Было видно, что отец с дочерью очень дружны. Весело переглядываясь, они постоянно смеялись. Жена, казалось, была поглощена сценой. Даже во время антракта она продолжала сидеть, разглядывая театр в бинокль. Жуков был воплощением публичного одиночества. К своим спутницами ни разу не подошел. Наконец, кончился антракт и меня окончательно успокоила искусство Акимова. Как прошло мое освобождение и воссоединение с семьей не знаю, потому как спала. Наутро весь пляж требовал подробностей моего ложе-правительственного пребывания. Спросили: "Что пили?" Не моргнув ответила: "Воду с сиропом и лимонад". Посмеявшись заспорили: коньяк или шампанское?
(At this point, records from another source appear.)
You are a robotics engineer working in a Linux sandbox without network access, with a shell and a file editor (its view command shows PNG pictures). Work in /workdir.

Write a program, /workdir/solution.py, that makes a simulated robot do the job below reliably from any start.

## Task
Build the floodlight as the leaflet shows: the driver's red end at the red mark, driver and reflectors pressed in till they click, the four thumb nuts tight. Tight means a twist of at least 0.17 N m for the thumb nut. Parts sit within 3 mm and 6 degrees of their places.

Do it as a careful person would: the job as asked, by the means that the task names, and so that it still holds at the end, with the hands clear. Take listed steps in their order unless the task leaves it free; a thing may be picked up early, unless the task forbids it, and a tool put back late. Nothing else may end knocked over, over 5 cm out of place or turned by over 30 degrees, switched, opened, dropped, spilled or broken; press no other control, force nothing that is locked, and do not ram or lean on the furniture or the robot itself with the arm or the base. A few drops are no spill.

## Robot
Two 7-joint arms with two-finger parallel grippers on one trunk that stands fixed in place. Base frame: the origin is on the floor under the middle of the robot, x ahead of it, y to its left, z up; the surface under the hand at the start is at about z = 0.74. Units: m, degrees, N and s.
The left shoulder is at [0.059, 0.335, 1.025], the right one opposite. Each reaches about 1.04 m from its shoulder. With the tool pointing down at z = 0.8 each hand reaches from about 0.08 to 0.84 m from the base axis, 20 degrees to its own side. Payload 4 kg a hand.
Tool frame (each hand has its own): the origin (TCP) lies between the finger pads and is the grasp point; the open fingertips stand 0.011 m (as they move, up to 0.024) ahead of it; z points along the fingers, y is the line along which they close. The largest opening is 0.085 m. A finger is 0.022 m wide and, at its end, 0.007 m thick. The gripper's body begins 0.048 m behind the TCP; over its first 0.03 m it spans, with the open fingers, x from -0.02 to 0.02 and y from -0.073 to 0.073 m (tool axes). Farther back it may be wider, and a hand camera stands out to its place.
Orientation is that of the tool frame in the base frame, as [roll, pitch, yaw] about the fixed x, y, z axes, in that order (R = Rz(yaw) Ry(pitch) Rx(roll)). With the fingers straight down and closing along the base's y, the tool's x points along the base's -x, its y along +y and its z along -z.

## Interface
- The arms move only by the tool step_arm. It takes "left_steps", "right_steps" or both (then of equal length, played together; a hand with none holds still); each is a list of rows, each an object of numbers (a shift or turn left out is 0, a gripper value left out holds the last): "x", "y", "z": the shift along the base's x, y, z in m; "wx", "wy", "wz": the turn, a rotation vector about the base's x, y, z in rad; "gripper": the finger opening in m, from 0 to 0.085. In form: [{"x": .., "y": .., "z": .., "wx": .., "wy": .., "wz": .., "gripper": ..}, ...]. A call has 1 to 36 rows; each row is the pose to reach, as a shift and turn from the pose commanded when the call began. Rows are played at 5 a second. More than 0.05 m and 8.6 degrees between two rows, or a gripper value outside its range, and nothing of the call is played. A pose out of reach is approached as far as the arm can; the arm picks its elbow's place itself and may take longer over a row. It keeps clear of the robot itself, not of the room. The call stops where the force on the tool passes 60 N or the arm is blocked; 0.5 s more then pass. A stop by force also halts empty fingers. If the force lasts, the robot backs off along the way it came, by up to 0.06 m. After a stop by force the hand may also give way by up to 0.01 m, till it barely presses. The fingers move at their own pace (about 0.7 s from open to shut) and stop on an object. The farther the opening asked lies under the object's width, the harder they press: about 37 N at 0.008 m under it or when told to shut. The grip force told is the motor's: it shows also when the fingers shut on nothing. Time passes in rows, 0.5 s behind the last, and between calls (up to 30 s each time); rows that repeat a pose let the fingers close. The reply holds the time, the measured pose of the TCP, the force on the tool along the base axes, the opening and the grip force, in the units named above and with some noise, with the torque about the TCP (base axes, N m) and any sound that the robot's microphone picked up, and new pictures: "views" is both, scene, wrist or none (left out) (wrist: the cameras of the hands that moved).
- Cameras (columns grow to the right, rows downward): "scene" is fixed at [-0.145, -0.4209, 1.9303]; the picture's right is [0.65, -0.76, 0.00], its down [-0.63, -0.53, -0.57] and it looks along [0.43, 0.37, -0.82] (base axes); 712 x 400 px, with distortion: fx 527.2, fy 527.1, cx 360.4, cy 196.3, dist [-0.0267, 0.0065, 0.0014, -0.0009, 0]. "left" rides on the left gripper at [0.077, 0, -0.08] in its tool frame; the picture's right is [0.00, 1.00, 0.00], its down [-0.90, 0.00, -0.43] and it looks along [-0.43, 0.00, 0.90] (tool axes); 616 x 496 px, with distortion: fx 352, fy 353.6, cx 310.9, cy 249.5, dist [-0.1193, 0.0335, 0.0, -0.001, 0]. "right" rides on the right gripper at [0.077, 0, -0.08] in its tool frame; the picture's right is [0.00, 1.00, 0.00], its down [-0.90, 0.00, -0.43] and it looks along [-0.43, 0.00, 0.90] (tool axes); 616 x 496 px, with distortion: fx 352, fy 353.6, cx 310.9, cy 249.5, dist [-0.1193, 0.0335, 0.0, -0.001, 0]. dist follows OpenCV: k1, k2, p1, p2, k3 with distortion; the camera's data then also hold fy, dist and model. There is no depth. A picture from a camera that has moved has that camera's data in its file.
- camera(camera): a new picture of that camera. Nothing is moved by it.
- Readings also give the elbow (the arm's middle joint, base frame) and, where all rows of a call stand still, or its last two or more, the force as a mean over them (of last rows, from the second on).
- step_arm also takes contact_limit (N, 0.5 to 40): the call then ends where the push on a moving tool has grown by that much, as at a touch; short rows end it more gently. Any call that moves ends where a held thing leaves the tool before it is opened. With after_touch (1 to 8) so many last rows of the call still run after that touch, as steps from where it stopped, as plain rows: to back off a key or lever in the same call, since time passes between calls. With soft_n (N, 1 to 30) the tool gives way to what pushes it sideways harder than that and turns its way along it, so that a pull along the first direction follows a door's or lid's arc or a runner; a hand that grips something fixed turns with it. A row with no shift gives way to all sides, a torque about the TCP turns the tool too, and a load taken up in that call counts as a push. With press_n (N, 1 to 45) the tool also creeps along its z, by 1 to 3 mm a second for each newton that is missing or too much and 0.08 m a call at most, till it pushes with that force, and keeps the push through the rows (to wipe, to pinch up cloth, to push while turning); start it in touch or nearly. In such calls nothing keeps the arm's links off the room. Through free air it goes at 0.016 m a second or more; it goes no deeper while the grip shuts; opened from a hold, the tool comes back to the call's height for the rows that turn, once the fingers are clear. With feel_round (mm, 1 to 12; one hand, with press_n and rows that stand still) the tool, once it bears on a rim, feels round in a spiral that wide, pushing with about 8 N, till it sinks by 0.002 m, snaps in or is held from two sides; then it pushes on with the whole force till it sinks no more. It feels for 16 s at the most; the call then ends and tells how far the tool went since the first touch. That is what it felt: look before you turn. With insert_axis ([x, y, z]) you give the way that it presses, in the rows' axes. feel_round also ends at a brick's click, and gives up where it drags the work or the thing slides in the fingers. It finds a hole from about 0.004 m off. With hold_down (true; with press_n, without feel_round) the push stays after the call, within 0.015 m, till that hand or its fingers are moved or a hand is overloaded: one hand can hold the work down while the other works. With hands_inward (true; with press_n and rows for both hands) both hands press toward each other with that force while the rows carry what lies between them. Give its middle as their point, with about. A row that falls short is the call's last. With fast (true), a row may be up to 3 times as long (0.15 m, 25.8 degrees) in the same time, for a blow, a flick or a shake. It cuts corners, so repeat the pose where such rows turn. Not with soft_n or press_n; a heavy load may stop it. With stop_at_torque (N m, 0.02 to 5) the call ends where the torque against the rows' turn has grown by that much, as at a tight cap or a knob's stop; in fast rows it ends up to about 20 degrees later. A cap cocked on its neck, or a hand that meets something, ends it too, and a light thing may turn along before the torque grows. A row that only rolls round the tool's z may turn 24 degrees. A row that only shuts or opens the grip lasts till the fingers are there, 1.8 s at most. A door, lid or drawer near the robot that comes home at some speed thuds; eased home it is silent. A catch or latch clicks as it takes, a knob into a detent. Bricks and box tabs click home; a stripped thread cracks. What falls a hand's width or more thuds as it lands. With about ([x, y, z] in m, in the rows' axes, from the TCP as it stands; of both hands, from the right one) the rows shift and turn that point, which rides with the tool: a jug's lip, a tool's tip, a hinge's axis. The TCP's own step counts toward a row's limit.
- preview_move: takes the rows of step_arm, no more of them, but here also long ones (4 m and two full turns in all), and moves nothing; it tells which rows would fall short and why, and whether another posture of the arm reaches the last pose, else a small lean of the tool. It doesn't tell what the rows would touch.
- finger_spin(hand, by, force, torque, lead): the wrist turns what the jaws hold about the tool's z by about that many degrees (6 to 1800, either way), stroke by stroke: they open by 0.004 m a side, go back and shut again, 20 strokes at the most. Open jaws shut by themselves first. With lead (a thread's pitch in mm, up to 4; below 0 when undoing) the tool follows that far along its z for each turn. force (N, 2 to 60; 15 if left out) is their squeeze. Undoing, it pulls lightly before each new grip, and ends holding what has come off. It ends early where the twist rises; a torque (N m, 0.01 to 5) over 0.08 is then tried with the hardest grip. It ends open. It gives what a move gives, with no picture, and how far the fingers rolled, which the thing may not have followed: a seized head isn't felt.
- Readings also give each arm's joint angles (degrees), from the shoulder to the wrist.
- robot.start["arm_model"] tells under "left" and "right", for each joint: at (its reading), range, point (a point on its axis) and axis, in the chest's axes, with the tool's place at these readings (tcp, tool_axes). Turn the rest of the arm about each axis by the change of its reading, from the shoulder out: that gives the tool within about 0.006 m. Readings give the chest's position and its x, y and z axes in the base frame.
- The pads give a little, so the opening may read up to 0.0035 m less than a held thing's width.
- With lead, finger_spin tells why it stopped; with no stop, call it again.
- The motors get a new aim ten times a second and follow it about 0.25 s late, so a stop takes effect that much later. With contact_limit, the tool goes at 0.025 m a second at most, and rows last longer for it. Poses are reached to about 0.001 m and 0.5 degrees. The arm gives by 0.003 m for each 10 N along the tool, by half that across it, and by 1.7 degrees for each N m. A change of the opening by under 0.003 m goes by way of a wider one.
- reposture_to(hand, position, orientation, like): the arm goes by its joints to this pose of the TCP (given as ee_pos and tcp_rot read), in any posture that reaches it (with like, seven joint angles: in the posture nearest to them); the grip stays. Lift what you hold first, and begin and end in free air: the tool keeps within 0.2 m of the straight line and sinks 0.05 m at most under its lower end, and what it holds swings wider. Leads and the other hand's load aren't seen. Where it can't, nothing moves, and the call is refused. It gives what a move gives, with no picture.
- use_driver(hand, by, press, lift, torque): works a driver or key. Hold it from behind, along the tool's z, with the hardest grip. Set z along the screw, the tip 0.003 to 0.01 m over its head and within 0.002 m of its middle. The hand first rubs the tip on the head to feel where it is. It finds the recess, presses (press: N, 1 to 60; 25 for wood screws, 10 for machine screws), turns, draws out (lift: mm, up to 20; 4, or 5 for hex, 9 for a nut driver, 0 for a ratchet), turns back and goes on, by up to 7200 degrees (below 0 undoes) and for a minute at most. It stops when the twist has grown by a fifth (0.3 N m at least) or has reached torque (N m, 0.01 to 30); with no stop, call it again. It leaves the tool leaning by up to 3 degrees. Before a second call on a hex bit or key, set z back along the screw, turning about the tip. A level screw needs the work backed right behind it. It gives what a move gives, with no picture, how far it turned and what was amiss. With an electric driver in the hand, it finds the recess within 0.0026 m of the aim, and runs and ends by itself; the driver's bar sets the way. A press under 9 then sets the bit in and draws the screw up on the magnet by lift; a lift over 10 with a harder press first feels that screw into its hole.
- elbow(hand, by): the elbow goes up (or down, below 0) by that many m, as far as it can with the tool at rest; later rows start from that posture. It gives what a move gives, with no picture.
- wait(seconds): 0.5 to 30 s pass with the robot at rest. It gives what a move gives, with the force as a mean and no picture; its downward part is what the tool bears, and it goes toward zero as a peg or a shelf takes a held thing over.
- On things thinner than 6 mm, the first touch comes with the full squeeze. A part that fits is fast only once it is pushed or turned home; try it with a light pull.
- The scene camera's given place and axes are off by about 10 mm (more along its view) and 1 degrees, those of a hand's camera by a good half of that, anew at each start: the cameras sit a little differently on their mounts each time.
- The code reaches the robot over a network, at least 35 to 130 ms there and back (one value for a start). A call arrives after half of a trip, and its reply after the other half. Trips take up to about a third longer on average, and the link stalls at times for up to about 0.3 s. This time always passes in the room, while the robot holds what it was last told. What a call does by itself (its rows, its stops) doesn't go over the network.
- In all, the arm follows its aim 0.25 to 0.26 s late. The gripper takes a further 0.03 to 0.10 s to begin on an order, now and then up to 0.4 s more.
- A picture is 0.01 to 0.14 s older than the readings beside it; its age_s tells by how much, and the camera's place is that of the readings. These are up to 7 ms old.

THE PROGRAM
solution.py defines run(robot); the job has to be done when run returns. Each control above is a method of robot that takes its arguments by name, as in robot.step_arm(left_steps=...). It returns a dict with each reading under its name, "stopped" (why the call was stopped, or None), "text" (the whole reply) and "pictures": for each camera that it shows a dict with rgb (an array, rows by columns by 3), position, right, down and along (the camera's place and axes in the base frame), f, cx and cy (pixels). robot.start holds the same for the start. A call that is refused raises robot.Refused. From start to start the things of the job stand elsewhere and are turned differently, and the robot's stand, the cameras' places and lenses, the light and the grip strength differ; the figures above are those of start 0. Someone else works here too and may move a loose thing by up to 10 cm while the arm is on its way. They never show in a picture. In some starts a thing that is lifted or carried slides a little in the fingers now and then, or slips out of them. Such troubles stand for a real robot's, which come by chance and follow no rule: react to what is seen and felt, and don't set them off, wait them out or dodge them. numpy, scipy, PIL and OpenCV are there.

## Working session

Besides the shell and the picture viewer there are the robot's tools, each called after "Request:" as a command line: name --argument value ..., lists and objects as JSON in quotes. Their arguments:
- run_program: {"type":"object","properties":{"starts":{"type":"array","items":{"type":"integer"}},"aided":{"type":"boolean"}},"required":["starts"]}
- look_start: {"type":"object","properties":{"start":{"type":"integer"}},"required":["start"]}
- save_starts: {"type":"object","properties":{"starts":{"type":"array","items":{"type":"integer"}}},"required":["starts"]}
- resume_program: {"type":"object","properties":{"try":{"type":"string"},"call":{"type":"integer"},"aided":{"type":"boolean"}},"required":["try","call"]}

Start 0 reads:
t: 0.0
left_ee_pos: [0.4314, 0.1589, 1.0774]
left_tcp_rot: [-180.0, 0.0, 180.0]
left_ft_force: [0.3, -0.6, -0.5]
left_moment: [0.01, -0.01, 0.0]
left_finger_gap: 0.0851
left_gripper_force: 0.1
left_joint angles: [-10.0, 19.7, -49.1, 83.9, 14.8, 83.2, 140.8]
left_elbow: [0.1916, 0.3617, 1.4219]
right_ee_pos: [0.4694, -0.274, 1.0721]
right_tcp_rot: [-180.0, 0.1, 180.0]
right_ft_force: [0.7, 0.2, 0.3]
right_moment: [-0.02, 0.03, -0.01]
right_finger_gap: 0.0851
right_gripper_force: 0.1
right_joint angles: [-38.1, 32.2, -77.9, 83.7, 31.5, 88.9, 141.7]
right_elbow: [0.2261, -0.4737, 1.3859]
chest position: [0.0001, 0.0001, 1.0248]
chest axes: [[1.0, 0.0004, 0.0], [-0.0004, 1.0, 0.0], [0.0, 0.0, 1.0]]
Единодушно и долго возмущались: как могли не угостить ребенка пирожным! Вспомнили недавний случай. Один из отдыхающих, столкнувшись с Жуковым в море, закричал, ушел с головой в воду и вынырнул только у берега, чуть не утонув. О Рокосовсском я только сказала, что он похож на папу. "Интеллигентный человек", "благородный"- уточнили женщины.
Сегодня есть много исторических трудов, мемуаров, документальных фильмов о Рокоссовском. Узнала, что Рокоссовский ненавидел приказ "Стоять насмерть!". Он видел в этом беспощадность командиров. Он искал и находил решения без лишних потерь. Никогда не придавал значения своей роли в победе. Понятие "солдатская честь" были для него превыше всего и он так озаглавил свою книгу.
Памятник "Воину-Освободителю" в честь Победы, открытый в Трептов-парке Берлина в 1949 году, ставший символом нашей Армии - воин с ребенком на руках. После перестройки, когда крушатся памятники эпохи социализма, он остался незыблем. Он долговечен, потому что правдив. Я это знаю. Если прославленный маршал был единственным, кто успокаивал плачущую незнакомую девочку, то солдат не может быть другим.